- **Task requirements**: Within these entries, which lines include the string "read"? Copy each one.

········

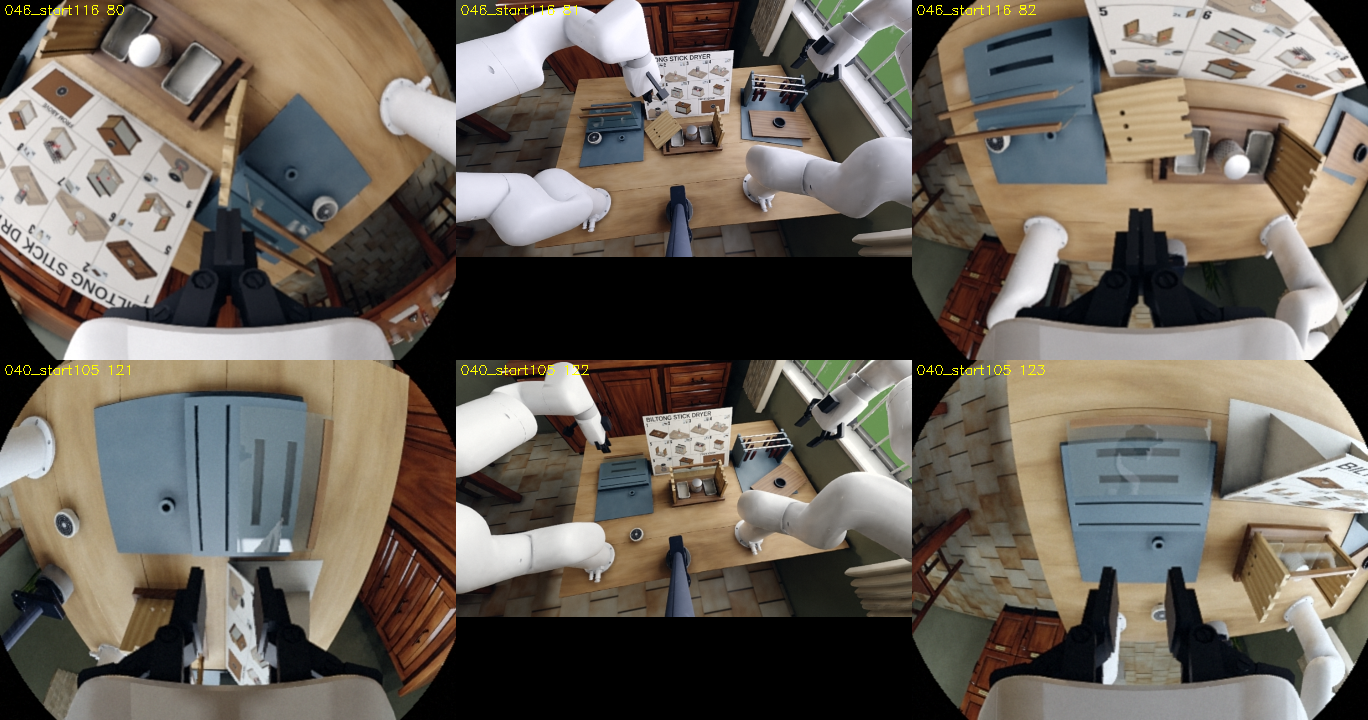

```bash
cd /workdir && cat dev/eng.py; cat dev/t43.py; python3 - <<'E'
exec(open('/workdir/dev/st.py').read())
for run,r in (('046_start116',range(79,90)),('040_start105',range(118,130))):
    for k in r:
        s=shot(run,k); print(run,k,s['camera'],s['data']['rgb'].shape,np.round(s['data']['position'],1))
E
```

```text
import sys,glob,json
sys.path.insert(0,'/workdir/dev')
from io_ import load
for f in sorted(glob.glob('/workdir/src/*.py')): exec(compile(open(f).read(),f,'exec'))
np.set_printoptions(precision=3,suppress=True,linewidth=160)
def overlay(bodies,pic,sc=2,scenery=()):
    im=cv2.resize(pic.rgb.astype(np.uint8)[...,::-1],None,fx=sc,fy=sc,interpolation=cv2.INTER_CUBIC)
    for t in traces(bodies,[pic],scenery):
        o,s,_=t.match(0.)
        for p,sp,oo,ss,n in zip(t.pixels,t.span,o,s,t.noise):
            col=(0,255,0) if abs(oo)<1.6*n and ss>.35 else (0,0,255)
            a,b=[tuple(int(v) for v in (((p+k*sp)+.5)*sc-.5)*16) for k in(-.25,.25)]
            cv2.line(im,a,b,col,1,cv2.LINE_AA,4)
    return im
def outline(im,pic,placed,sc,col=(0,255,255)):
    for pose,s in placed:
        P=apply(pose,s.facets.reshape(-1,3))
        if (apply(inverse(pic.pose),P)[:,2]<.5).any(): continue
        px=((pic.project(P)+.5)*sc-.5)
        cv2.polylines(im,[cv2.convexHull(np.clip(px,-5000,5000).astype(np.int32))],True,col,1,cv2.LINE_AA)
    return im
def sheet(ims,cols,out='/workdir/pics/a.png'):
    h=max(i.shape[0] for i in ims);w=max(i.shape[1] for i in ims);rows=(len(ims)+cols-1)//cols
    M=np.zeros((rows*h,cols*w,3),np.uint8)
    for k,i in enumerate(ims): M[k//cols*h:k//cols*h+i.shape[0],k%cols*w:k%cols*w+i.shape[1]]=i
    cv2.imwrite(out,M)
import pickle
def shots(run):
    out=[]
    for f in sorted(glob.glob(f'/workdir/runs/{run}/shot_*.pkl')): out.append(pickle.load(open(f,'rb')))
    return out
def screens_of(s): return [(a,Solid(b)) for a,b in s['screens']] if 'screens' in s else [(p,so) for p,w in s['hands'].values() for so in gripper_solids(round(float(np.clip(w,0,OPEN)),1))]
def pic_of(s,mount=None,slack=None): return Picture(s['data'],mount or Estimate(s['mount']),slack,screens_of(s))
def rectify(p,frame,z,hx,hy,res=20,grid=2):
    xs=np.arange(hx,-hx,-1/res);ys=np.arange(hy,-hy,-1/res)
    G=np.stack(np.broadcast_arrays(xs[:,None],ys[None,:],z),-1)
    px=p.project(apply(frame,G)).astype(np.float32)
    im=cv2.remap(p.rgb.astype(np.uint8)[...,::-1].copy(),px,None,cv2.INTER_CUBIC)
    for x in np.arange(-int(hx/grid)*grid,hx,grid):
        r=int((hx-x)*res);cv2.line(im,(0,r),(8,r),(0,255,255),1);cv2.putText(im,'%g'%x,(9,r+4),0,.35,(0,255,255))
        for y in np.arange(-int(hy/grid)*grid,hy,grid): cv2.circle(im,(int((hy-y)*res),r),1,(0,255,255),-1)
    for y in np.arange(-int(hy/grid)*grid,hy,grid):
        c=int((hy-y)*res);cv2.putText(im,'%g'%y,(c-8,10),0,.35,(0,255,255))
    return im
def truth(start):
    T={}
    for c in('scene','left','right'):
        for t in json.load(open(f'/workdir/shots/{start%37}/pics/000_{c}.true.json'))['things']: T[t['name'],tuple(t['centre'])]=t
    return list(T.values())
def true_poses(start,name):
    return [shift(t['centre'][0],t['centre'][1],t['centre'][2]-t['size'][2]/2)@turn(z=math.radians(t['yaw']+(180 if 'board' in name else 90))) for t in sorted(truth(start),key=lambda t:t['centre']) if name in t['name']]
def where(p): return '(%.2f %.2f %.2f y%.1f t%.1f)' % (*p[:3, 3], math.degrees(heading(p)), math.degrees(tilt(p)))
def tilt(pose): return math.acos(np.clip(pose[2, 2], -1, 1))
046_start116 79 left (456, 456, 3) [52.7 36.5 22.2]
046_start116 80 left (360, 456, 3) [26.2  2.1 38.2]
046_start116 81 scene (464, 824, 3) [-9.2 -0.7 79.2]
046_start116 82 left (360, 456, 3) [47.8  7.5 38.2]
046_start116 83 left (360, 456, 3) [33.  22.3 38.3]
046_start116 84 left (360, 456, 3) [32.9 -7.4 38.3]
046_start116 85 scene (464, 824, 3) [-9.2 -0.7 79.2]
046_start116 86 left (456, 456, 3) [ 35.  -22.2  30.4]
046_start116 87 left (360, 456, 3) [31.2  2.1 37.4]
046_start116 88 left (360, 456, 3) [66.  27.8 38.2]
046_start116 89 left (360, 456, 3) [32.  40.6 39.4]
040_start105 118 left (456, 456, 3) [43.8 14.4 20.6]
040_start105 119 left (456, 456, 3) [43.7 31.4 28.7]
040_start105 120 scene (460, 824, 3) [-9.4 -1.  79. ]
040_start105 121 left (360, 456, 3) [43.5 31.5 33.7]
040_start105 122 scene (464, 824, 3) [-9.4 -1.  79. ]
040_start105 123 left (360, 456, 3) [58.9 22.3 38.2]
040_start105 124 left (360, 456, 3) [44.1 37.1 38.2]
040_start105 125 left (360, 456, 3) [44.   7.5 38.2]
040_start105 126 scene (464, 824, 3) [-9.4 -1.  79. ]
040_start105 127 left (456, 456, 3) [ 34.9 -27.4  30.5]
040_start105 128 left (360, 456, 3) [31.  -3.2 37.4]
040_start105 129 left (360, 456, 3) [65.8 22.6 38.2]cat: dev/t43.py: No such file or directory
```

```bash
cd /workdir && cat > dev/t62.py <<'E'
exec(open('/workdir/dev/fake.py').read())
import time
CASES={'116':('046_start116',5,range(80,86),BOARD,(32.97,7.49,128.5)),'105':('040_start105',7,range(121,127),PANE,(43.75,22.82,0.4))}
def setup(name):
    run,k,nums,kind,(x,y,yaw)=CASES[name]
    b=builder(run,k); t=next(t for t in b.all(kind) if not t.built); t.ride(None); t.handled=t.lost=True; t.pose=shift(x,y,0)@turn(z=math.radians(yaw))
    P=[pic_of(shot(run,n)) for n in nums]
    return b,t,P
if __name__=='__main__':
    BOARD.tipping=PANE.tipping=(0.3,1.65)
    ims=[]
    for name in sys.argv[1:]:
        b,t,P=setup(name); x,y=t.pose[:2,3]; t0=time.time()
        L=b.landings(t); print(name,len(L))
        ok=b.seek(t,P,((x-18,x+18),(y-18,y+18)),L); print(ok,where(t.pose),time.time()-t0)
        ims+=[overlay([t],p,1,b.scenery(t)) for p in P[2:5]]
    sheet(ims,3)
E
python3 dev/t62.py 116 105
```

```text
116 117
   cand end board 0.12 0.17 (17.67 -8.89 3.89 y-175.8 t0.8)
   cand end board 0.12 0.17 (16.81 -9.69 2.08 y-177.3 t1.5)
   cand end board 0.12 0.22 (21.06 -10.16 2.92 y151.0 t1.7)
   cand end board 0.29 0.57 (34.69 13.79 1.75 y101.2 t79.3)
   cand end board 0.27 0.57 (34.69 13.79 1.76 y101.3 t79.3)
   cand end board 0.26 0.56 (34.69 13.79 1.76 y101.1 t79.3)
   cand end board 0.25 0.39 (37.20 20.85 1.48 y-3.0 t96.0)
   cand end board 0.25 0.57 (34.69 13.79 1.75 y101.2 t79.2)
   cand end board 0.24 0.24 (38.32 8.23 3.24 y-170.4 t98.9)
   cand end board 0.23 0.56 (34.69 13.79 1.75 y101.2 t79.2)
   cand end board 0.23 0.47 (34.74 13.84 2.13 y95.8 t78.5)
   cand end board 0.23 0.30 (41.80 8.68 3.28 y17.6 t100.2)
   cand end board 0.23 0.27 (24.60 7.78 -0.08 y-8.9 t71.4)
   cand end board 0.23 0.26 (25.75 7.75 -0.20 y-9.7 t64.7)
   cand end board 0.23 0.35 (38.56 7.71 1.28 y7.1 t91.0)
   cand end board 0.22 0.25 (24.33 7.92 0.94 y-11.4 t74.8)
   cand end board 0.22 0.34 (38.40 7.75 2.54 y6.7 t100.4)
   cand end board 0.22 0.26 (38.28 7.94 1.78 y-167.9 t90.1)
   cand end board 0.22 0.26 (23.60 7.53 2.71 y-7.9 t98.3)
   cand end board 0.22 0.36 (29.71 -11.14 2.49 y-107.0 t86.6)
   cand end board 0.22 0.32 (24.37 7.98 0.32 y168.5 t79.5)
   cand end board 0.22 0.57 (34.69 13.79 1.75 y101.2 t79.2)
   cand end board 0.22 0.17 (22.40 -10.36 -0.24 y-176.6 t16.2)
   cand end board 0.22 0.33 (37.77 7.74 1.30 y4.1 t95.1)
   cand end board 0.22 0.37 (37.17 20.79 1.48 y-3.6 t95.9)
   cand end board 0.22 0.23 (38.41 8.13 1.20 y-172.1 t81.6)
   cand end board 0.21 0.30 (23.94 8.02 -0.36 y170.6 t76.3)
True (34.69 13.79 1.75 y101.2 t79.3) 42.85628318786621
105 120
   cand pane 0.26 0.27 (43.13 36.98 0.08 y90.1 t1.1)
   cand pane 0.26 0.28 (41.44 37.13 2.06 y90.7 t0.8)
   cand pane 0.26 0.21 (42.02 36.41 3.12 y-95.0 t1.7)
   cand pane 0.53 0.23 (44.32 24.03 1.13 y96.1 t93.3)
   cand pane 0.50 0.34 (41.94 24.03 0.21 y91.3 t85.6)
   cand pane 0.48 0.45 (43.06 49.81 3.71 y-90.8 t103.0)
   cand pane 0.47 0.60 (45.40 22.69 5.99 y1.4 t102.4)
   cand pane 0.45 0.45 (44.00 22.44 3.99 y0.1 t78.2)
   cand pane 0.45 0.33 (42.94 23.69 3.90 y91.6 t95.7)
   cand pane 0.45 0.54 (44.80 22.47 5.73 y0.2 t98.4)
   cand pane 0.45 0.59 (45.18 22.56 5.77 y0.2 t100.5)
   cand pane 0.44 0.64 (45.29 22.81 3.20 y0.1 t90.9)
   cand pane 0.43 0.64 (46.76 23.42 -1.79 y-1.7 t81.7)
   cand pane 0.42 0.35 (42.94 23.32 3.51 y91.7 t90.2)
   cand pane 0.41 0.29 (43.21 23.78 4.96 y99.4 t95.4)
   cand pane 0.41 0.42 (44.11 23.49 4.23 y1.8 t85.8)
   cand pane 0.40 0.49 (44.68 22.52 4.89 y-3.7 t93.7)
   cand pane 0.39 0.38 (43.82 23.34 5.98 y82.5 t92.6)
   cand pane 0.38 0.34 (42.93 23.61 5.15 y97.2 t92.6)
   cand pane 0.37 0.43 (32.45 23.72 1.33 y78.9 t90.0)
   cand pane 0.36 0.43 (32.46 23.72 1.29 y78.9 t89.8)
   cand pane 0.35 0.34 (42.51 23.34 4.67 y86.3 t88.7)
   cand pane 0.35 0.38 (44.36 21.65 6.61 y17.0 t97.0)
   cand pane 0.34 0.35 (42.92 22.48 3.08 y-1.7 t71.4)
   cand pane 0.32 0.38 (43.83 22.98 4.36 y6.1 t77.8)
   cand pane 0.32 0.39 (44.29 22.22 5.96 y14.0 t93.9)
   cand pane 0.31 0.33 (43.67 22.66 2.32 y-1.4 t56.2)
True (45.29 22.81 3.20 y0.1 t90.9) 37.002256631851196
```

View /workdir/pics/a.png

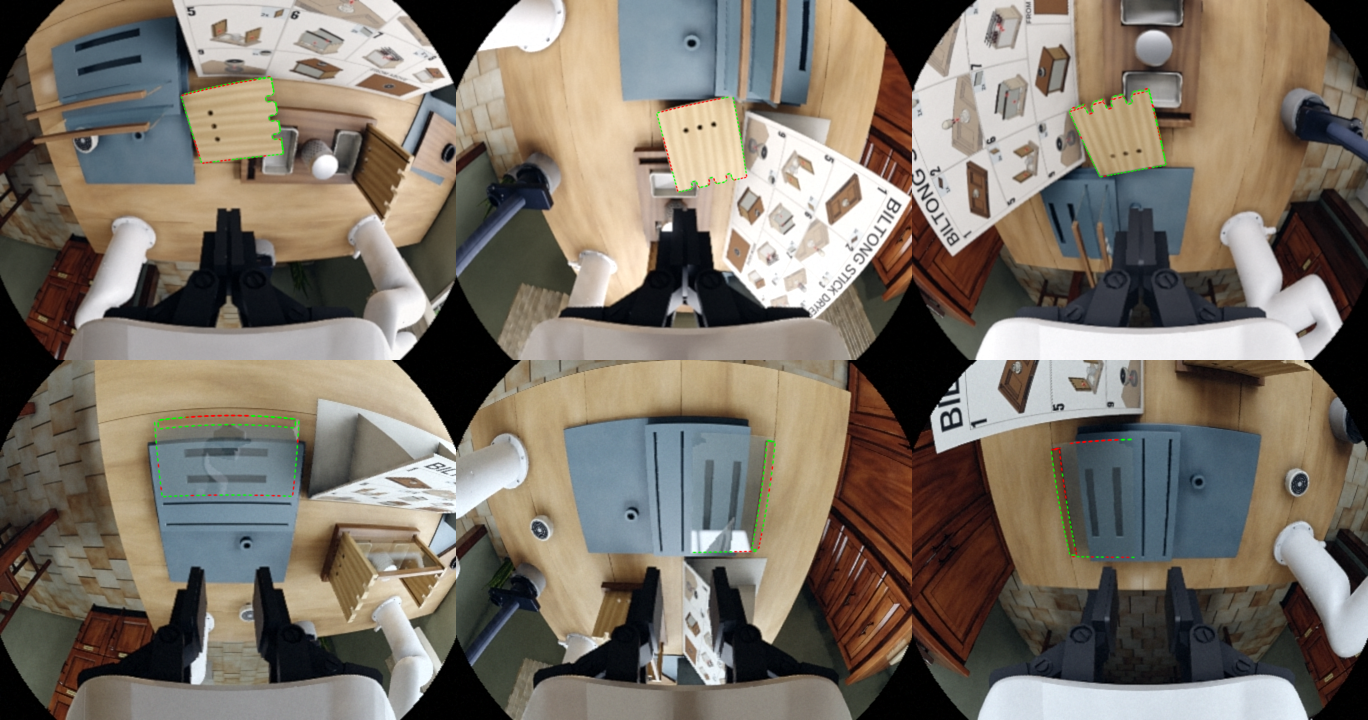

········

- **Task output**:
exec(open('/workdir/dev/st.py').read())
for f in sorted(glob.glob('/workdir/src/*.py')): exec(compile(open(f).read(),f,'exec'))
exec(open('/workdir/dev/fake.py').read())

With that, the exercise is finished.